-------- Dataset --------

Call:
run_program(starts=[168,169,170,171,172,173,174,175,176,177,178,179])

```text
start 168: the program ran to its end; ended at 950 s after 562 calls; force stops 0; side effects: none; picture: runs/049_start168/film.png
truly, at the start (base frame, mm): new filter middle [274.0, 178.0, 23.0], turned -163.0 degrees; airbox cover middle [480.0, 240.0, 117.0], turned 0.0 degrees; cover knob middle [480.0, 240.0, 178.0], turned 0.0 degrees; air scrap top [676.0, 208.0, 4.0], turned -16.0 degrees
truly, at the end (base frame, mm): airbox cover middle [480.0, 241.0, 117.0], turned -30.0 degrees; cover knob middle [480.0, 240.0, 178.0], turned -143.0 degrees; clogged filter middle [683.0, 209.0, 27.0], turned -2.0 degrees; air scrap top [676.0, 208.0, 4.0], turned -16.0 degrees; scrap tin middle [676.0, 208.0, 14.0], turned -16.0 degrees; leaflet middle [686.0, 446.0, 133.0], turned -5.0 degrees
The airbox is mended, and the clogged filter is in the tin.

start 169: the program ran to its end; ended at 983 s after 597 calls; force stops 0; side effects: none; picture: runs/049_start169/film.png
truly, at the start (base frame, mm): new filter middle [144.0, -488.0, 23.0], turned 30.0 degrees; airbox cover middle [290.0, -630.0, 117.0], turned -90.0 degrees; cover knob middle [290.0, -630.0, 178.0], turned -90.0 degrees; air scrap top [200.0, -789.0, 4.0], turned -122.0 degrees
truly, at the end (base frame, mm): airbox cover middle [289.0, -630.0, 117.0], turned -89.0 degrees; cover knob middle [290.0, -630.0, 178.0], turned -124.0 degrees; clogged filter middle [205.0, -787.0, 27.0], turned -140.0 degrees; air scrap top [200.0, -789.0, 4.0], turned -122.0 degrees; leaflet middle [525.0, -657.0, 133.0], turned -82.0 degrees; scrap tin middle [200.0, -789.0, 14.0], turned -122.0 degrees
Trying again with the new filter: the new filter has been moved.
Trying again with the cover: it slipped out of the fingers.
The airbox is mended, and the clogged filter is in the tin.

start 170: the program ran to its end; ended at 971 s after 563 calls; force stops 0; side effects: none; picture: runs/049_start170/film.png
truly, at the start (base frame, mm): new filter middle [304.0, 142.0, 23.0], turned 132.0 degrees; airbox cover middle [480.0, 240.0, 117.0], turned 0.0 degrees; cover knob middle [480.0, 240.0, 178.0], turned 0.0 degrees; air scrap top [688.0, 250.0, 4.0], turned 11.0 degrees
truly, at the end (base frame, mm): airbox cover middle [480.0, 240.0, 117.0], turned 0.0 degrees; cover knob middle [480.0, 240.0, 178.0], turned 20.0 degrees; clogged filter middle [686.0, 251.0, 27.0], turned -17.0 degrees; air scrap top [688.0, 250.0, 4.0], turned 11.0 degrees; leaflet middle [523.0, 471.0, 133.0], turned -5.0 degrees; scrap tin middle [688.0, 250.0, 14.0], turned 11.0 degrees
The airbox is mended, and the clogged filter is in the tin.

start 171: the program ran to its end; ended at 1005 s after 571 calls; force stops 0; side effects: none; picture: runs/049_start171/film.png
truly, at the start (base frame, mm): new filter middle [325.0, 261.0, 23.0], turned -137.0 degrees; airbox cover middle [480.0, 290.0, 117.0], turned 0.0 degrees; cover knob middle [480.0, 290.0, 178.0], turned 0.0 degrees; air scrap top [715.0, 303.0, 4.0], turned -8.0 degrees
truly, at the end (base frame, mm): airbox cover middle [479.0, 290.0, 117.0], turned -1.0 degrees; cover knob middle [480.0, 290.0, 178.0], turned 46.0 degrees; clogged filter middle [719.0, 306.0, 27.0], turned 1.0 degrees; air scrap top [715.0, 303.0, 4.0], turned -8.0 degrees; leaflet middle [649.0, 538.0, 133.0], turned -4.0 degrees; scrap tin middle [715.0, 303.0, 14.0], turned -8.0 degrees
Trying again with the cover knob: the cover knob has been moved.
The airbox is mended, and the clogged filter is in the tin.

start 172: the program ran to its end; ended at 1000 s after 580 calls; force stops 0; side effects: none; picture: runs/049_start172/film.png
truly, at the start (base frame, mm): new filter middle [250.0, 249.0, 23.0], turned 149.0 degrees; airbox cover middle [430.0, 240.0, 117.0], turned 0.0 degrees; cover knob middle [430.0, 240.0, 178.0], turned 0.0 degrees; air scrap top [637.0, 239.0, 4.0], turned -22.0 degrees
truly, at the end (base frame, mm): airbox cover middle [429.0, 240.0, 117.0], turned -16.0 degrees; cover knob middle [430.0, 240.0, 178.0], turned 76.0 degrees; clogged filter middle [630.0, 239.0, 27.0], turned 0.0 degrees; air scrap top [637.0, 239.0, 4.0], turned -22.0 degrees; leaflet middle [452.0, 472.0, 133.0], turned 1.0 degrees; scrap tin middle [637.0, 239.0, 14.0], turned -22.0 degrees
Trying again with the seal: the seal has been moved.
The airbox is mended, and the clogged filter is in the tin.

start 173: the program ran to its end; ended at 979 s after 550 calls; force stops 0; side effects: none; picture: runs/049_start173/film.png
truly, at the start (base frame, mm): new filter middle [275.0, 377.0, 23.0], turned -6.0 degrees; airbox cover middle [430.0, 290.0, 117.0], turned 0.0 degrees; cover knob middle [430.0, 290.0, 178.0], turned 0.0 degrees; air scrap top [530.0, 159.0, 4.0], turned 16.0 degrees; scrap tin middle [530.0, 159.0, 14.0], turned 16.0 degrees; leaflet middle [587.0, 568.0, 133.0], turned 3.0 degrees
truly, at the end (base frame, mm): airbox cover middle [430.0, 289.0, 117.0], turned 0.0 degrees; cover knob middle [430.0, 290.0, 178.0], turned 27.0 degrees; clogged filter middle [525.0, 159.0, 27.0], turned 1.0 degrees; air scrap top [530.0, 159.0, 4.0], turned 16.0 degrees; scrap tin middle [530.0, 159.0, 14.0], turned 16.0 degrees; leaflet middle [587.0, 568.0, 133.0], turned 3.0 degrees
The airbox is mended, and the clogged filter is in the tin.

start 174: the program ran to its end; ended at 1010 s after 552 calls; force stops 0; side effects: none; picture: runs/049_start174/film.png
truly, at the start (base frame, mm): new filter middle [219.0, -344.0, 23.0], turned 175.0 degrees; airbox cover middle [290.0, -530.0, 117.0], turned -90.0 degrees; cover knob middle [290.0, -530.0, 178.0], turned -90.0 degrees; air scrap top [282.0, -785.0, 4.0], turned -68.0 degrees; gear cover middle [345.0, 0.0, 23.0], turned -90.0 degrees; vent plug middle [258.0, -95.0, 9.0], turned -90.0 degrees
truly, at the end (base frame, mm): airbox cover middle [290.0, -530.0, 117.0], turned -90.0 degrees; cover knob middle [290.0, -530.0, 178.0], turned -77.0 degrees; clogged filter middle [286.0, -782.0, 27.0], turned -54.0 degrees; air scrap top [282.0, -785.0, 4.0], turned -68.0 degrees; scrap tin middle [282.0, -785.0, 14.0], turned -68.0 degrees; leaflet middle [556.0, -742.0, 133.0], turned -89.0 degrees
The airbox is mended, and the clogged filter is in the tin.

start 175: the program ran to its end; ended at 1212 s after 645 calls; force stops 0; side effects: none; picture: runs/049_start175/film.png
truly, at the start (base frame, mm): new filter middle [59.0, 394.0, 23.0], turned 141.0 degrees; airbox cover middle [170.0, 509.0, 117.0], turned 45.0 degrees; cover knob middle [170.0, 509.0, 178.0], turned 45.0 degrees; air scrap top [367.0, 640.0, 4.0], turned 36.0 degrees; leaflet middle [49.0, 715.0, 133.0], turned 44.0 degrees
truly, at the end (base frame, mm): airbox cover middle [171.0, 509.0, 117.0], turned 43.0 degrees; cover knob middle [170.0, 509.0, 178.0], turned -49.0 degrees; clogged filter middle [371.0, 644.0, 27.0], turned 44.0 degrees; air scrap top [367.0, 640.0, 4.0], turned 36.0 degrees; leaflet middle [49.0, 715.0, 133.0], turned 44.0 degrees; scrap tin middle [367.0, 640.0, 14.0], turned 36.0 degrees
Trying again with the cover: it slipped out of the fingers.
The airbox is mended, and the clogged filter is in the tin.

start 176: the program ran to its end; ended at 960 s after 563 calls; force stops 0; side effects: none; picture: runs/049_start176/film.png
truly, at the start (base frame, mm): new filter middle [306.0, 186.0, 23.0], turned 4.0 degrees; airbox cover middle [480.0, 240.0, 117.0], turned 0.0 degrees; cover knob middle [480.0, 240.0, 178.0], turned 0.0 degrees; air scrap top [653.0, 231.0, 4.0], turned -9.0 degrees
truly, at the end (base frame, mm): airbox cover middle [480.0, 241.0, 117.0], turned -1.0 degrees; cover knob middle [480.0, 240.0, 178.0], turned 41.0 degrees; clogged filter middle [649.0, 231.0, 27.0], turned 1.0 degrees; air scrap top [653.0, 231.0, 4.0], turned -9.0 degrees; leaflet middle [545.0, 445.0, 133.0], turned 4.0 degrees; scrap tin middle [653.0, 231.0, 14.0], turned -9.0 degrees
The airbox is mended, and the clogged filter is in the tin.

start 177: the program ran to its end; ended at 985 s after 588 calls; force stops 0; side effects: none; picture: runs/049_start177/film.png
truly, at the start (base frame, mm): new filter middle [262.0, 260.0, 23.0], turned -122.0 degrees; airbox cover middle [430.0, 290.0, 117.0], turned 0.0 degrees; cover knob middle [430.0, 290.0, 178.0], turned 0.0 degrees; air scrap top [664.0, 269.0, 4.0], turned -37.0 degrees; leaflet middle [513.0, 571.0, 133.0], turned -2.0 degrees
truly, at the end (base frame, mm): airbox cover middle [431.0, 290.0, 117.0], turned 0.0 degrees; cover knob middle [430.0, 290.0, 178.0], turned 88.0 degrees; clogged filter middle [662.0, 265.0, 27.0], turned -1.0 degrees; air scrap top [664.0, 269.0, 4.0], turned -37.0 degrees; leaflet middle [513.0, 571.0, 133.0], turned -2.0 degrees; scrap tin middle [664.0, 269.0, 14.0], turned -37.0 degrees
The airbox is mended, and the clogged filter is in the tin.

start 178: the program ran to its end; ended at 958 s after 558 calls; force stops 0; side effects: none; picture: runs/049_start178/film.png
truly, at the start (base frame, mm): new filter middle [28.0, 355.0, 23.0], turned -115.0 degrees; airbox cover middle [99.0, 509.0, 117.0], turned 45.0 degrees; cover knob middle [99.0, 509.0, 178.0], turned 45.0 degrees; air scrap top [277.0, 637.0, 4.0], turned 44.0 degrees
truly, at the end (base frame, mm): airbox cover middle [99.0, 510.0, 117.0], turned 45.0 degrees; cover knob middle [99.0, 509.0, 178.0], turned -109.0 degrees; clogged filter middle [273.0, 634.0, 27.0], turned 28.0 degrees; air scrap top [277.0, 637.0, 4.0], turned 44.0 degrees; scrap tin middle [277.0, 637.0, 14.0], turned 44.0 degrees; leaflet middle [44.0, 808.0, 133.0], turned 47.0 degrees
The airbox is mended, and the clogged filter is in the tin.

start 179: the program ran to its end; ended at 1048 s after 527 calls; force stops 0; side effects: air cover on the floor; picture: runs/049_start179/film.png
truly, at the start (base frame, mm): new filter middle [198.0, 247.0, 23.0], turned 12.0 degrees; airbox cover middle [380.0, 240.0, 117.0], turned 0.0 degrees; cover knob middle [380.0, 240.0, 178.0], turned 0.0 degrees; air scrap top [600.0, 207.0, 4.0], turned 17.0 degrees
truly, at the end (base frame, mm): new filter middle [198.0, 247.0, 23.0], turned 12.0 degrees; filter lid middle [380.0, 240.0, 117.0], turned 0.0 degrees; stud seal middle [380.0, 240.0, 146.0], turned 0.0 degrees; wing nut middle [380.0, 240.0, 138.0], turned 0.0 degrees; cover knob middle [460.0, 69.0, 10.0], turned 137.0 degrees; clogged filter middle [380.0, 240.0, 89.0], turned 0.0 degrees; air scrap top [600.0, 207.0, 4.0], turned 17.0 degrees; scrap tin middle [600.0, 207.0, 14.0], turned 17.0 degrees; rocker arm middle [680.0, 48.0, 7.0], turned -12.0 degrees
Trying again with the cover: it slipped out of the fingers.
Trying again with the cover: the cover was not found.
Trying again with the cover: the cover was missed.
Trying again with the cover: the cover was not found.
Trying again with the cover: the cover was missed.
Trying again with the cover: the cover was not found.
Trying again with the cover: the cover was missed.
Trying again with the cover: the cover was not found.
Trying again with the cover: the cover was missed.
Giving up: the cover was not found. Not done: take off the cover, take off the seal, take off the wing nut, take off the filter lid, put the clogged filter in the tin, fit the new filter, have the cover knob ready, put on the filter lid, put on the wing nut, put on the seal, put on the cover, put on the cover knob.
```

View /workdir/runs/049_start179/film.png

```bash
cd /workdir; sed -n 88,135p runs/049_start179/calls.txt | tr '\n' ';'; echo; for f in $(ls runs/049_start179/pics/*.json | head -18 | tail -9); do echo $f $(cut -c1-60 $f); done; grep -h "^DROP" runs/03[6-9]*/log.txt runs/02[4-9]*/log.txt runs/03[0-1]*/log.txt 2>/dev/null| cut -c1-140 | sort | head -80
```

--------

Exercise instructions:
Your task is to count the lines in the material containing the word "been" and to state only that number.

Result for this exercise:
3